Buone Pratiche - Pubblicato il 28-07-2025

Comunicare il bilancio di sostenibilità in azienda rafforza la cultura organizzativa, migliorare l’employee engagement e consolidare la fiducia degli stakeholder, interni ed esterni. A confermarlo ci sono i numeri: secondo il Global Workforce ESG Preferences Study 2024 di PwC, che ha coinvolto oltre 5.400 lavoratori in 95 Paesi e 19 settori, le politiche e pratiche ambientali generali non solo influenzano la scelta del datore di lavoro per il 68,6% dei dipendenti a livello globale, ma incidono anche sulla permanenza in azienda per il 65,5% degli intervistati. Lo studio evidenzia così come l’impegno ESG vada oltre il puro tema reputazionale, per diventare un vero e proprio fattore di attrattività e retention.

Comunicare in modo chiaro, accessibile e coinvolgente il contenuto del bilancio di sostenibilità significa infatti rendere tangibile il valore creato, favorire l’allineamento tra scelte aziendali e comportamenti individuali, e rafforzare la partecipazione attiva dei collaboratori alla missione dell’impresa. È in questa cornice che il bilancio da semplice documento si trasforma in strumento culturale, capace di generare senso di appartenenza e orientare l’azione collettiva verso obiettivi comuni.

Comunicare il bilancio di sostenibilità in azienda, consigli e riflessioni

Andrea Zuanetti

Della necessità di comunicare il bilancio di sostenibilità in azienda e di come fare ne abbiamo parlato con Andrea Zuanetti, CEO e co-fondatore di Up2You, la startup che aiuta le aziende a disegnare e seguire percorsi di sostenibilità.

Qual è il ruolo strategico della comunicazione interna nella valorizzazione del bilancio di sostenibilità?
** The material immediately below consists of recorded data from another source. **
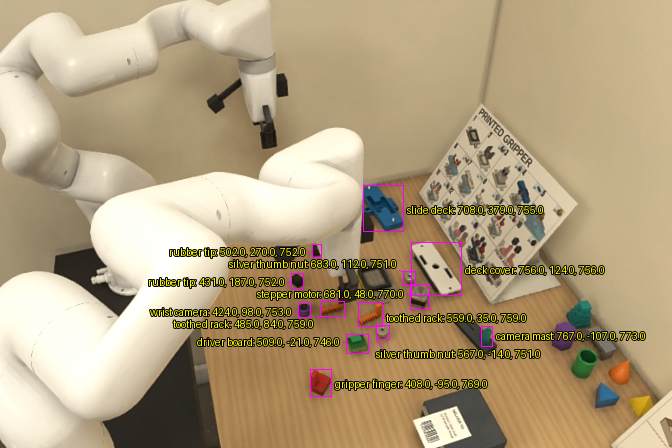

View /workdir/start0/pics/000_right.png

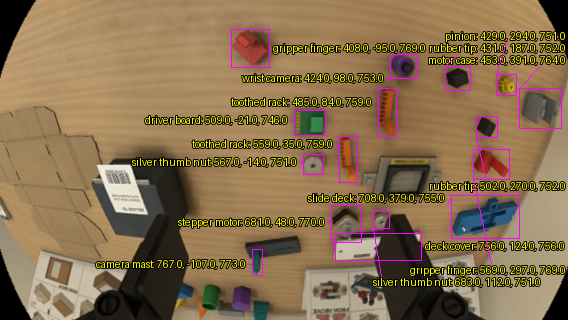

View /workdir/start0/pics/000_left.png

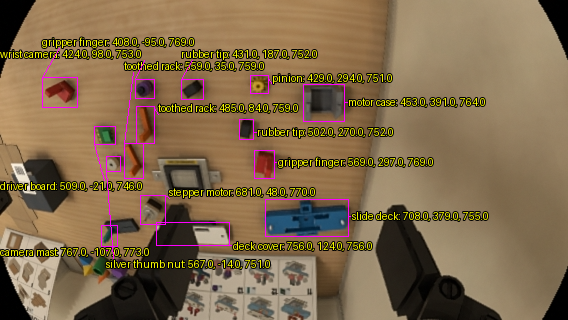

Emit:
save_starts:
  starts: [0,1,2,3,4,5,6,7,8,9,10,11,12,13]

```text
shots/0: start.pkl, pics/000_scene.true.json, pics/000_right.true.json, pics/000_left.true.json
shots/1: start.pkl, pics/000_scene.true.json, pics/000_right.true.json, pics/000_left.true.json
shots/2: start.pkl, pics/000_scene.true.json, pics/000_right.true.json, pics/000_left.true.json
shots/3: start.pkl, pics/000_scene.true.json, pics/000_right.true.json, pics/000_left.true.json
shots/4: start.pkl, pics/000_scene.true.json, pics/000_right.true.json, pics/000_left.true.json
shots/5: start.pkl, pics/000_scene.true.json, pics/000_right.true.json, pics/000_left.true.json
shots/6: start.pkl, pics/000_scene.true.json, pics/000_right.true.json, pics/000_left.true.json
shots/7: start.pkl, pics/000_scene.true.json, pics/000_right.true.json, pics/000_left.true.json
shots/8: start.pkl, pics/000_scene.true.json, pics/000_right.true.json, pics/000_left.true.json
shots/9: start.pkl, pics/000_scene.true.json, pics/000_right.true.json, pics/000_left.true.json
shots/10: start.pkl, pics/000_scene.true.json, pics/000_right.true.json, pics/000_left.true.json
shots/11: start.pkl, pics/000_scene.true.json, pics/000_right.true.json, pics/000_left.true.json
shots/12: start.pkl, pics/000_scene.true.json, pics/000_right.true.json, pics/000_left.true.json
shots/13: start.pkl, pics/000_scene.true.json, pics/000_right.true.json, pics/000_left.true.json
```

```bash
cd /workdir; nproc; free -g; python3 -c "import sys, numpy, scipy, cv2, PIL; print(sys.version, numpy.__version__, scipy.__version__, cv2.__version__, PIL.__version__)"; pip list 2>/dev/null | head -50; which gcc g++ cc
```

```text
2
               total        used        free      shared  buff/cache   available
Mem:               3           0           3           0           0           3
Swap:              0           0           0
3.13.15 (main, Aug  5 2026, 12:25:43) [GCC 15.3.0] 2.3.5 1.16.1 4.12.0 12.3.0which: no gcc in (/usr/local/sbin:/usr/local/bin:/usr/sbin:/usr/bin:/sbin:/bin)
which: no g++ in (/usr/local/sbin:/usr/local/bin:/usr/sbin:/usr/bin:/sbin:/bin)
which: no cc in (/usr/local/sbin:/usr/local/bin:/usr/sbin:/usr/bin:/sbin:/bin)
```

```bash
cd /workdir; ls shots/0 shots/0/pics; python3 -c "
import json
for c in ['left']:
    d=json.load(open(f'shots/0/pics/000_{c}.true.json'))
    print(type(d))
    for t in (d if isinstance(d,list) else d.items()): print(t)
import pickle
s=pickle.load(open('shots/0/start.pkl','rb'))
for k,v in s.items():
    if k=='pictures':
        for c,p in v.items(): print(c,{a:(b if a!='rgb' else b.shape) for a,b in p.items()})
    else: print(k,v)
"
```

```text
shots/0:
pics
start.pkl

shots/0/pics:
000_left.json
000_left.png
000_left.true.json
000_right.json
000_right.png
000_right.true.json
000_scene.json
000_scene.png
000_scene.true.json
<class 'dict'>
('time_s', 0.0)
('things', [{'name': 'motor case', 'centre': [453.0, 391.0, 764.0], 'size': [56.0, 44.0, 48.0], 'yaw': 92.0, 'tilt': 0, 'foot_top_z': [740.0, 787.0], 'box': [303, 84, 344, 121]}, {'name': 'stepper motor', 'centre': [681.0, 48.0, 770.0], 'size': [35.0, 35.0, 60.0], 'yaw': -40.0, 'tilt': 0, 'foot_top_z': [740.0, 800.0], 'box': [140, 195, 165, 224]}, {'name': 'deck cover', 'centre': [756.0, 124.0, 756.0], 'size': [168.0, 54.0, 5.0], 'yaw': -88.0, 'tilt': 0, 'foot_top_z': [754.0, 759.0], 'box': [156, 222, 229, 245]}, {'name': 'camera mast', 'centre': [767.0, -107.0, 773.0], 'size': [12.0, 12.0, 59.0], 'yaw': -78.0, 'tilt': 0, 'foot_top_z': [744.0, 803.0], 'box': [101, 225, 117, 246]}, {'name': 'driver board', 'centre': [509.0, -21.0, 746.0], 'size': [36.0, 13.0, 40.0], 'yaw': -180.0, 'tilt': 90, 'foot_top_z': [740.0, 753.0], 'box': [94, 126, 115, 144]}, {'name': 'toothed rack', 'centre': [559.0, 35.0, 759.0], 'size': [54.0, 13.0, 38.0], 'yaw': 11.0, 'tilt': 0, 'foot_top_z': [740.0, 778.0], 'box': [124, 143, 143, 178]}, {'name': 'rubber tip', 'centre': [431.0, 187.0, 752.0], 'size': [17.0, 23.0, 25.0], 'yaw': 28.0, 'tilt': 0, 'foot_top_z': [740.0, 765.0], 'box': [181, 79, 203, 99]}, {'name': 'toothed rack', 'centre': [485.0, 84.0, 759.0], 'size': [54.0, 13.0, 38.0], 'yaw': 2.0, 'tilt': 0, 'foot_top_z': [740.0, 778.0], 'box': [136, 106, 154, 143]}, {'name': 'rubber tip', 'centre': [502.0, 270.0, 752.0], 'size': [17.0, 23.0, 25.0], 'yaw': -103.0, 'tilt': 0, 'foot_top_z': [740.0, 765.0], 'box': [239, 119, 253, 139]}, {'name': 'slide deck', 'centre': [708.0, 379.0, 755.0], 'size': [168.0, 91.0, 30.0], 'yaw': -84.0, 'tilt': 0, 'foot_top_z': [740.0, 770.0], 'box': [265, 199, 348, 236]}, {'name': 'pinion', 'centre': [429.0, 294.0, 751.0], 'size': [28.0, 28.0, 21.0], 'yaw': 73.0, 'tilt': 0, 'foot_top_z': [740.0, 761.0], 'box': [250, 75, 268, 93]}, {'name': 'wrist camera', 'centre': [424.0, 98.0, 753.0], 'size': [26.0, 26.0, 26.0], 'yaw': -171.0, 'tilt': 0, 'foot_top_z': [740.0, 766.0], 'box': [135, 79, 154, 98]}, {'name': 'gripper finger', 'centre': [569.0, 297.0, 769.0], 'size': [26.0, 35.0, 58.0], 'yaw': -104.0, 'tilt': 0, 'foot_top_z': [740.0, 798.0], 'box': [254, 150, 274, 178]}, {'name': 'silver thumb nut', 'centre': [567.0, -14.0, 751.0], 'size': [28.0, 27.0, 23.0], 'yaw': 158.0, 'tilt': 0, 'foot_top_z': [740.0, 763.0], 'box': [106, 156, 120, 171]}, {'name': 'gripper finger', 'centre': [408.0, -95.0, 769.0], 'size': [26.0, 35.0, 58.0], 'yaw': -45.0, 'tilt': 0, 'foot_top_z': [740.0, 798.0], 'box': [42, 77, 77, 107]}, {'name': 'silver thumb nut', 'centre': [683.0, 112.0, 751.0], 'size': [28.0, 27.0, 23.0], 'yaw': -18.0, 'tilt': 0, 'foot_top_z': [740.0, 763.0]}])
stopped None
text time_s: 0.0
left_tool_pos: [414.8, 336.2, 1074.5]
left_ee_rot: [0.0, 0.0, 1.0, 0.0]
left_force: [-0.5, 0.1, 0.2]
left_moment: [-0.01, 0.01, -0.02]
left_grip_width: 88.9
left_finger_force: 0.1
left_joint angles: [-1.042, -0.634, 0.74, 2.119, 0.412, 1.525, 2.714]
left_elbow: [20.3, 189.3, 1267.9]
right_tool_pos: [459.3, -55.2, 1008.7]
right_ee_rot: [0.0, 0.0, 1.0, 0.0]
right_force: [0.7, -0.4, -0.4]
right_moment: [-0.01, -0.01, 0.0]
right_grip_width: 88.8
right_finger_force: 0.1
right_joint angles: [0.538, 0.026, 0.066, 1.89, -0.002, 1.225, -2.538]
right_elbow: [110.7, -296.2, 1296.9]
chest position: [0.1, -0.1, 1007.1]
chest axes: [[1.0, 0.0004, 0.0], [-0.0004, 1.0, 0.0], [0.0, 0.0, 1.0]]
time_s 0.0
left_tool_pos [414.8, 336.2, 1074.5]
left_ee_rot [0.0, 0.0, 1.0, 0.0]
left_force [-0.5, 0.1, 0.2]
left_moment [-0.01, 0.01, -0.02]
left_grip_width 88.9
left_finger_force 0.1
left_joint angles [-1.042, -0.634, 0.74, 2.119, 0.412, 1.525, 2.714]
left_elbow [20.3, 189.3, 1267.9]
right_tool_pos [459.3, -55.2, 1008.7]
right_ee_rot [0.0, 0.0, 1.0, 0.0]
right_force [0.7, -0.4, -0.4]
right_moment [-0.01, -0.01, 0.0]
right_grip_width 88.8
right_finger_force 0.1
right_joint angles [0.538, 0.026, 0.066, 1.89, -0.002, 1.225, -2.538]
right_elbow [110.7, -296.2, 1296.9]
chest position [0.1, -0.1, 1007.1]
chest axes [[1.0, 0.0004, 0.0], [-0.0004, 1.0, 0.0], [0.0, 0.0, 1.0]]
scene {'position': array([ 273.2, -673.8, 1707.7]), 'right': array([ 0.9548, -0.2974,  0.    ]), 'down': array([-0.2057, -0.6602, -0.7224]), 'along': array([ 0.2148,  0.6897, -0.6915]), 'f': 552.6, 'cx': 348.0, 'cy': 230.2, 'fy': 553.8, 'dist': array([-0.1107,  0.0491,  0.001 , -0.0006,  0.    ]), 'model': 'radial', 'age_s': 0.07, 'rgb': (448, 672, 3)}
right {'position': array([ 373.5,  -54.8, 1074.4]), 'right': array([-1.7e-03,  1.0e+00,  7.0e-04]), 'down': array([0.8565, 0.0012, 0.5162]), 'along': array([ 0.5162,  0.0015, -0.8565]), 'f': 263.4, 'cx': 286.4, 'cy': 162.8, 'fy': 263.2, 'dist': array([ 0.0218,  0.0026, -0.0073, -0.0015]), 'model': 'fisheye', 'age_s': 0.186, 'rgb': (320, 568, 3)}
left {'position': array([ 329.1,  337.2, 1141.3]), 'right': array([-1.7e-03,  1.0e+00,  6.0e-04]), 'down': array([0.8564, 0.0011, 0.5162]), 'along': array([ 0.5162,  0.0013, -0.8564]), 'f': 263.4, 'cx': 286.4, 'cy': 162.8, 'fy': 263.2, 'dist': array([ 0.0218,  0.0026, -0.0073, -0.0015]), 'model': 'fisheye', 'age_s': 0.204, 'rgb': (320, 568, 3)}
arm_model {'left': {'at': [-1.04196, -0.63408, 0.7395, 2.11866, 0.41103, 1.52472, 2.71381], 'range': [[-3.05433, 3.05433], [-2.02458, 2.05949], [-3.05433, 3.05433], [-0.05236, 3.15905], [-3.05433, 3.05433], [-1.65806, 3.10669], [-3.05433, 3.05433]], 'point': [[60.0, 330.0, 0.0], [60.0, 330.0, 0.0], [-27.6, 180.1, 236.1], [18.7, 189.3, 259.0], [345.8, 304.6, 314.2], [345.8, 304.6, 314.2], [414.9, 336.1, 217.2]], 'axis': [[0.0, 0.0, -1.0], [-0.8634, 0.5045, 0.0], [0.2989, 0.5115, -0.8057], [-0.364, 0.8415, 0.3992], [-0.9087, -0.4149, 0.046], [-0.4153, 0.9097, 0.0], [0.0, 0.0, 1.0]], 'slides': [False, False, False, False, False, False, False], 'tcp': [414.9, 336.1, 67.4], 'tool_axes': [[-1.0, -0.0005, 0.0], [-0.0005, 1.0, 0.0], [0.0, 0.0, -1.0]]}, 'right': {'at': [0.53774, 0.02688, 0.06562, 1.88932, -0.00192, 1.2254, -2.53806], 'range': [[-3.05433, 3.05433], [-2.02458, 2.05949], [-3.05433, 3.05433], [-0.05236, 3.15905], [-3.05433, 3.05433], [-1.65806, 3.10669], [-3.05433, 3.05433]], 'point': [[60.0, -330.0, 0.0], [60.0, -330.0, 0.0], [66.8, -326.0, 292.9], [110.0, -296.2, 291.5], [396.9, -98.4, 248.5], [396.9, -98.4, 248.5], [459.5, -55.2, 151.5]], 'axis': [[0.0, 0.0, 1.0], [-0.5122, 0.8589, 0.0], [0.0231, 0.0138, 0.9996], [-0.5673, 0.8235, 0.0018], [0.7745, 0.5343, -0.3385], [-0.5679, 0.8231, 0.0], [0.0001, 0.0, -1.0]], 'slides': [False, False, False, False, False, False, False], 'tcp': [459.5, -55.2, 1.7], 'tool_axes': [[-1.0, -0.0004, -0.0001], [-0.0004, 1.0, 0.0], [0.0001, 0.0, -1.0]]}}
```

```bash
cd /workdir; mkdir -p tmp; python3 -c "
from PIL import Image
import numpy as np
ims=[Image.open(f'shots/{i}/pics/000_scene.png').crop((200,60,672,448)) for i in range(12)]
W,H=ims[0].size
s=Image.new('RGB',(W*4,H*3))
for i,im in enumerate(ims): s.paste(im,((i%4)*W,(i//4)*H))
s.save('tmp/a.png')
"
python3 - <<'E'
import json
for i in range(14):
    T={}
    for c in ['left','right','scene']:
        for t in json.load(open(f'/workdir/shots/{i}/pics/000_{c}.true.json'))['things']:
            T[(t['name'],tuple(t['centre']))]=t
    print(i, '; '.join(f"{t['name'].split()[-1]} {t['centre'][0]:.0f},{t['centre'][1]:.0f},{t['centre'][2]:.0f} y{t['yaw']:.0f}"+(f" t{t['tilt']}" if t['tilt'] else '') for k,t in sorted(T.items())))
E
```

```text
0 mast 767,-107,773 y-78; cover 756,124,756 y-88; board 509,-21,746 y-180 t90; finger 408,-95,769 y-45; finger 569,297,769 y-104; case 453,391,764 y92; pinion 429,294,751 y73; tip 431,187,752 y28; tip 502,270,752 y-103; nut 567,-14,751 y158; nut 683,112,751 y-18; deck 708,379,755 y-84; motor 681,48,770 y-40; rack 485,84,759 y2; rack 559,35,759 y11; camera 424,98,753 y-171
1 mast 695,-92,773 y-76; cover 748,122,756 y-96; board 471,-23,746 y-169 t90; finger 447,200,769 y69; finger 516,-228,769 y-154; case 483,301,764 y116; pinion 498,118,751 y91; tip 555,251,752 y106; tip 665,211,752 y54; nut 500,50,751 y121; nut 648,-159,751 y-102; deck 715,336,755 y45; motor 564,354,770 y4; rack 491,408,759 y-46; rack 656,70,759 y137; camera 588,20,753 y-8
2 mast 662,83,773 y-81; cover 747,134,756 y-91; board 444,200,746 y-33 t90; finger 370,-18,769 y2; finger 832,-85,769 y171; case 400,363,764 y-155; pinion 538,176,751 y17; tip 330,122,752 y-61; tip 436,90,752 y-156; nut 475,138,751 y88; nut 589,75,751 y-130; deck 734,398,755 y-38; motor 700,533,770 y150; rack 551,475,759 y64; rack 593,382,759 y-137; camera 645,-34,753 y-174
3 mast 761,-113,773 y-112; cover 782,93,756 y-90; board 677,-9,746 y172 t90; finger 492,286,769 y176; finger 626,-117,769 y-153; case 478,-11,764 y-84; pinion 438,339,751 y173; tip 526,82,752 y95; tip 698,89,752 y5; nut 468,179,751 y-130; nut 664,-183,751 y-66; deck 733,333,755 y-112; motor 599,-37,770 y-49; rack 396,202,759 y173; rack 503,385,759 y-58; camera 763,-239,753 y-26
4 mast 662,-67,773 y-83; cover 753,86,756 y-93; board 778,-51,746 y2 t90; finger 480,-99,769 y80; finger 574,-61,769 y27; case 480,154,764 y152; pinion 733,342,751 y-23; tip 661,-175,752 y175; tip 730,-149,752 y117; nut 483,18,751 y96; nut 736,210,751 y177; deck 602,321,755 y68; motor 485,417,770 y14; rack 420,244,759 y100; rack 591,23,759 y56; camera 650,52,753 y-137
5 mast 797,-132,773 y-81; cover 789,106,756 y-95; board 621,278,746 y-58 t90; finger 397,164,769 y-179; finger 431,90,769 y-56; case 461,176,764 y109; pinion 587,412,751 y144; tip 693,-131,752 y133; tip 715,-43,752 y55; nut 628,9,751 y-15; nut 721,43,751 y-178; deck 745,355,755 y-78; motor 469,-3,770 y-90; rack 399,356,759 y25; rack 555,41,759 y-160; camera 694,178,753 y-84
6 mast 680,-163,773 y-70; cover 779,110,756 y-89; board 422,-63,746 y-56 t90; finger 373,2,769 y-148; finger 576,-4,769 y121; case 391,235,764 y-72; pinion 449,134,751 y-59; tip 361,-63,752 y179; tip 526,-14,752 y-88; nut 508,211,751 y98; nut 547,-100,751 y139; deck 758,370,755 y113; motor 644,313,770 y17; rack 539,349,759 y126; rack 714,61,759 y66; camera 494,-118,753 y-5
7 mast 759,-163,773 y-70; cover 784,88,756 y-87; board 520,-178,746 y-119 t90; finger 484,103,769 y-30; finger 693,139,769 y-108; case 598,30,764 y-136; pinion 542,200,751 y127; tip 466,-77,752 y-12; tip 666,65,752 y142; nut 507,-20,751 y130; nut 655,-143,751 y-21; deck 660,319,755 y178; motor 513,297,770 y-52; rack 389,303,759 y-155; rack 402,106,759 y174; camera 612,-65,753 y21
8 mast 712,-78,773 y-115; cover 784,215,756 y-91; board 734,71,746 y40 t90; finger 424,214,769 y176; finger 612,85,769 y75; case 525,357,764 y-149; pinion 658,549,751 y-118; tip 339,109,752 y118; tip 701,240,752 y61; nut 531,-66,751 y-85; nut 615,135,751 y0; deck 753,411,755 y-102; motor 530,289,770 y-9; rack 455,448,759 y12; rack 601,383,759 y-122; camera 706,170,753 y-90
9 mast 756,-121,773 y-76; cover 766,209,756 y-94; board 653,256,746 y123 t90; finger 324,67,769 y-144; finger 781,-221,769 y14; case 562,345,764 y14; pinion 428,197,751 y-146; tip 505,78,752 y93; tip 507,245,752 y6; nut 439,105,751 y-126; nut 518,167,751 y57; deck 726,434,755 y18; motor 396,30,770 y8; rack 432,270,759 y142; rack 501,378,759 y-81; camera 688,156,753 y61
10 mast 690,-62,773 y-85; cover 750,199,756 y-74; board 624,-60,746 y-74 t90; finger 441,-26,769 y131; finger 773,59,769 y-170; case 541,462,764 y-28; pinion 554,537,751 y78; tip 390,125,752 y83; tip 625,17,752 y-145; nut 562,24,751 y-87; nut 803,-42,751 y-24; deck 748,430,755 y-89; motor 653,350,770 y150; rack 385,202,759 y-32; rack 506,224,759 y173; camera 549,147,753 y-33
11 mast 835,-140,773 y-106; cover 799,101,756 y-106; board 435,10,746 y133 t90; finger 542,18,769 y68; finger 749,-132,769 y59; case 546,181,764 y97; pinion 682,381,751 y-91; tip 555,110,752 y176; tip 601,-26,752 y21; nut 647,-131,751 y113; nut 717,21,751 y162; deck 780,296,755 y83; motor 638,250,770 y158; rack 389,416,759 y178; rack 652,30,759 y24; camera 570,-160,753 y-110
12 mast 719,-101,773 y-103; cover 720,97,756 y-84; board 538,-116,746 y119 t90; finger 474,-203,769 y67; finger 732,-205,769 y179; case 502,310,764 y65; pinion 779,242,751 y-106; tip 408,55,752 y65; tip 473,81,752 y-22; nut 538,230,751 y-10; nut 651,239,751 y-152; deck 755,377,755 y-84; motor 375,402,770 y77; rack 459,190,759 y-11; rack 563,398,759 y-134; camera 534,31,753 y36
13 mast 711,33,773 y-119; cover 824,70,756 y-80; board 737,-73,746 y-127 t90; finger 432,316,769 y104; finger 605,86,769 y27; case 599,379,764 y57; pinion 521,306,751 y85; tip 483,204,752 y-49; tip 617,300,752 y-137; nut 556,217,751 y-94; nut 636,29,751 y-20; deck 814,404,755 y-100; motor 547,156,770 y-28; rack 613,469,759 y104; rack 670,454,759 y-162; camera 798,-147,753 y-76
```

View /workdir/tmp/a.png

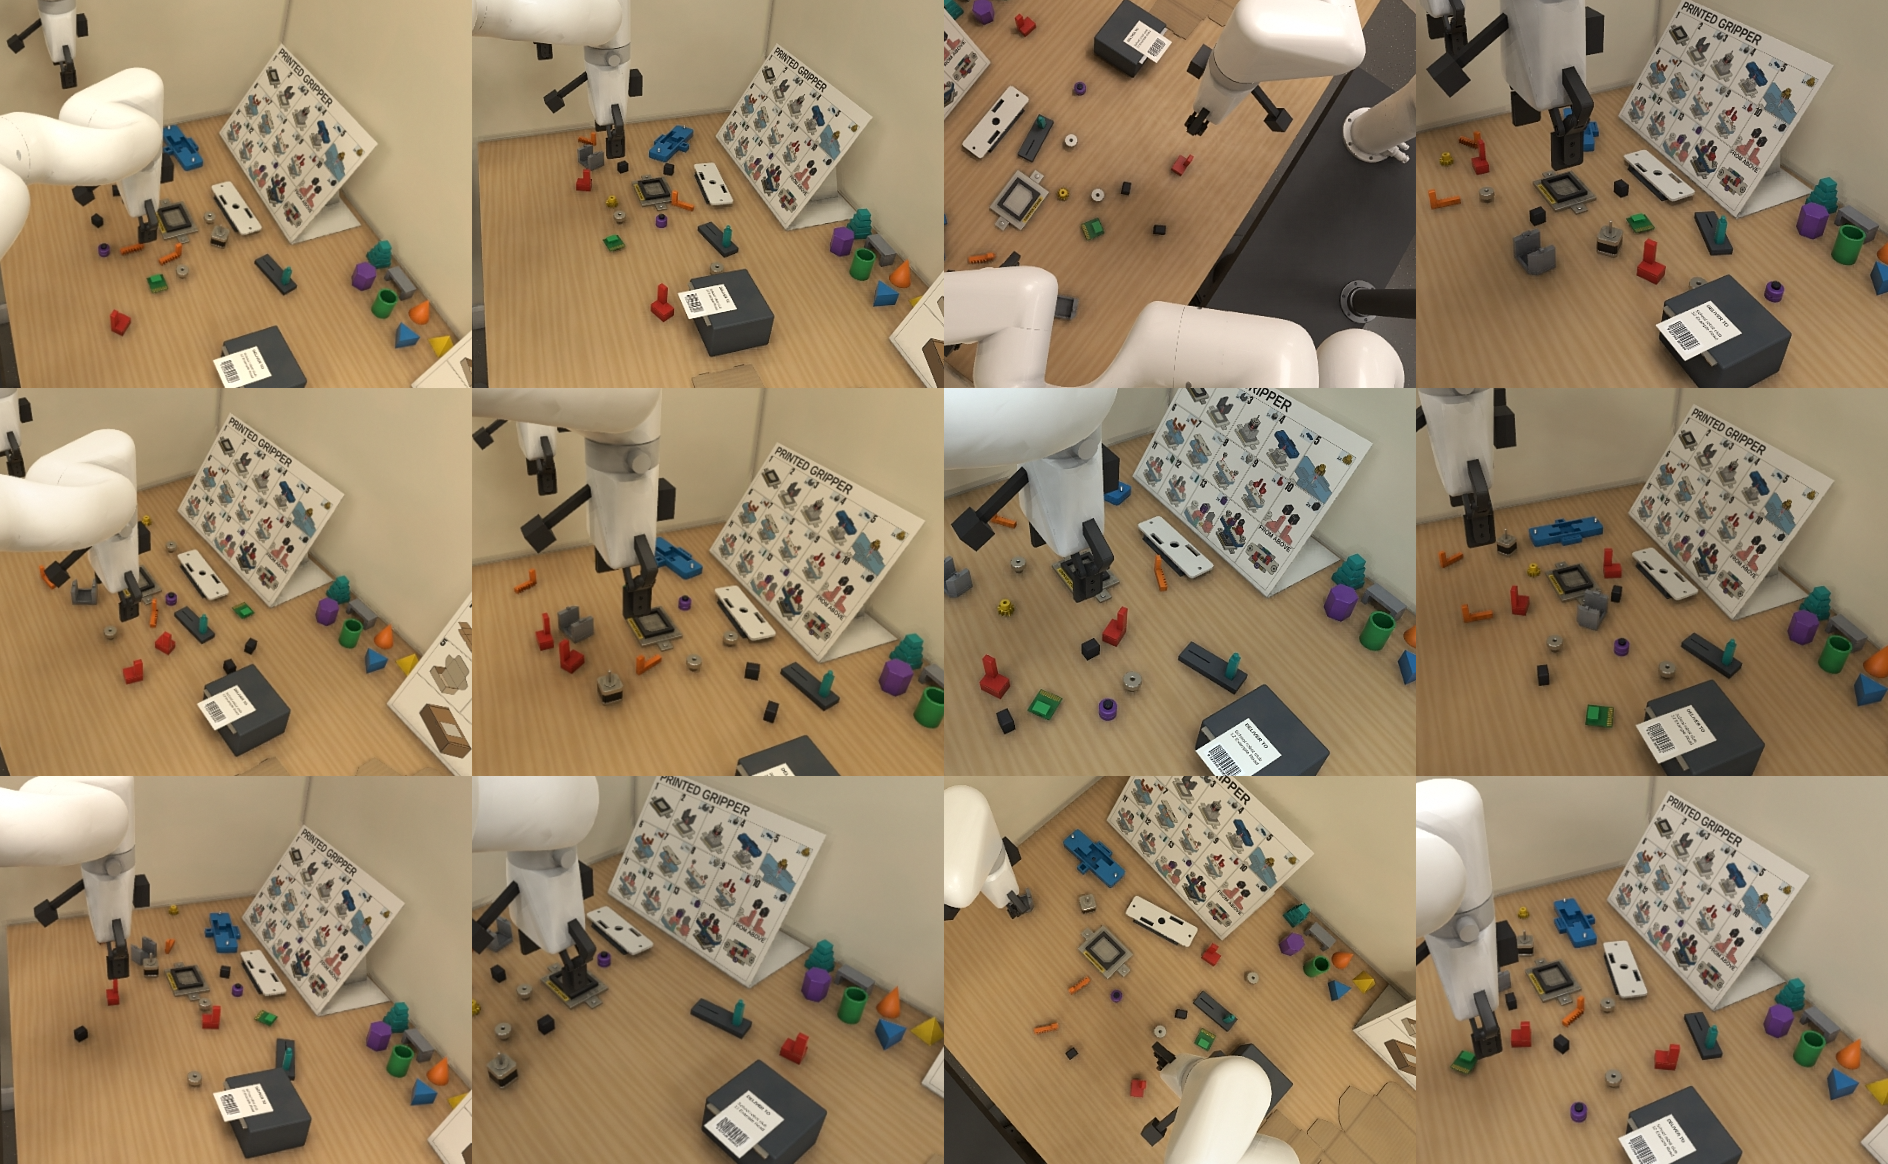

«Prendiamo l’azienda X, che lavora mesi e mesi per redigere il proprio bilancio di sostenibilità. Bilancio pronto, lo mette come pdf sul sito, fa un comunicato stampa ed esce su qualche testata, lo condivide con gli investitori e su LinkedIn. Ad eccezione di chi ha collaborato alla realizzazione del documento, quanti degli altri dipendenti lo consulteranno? Eppure sono proprio loro che hanno reso possibili quei risultati.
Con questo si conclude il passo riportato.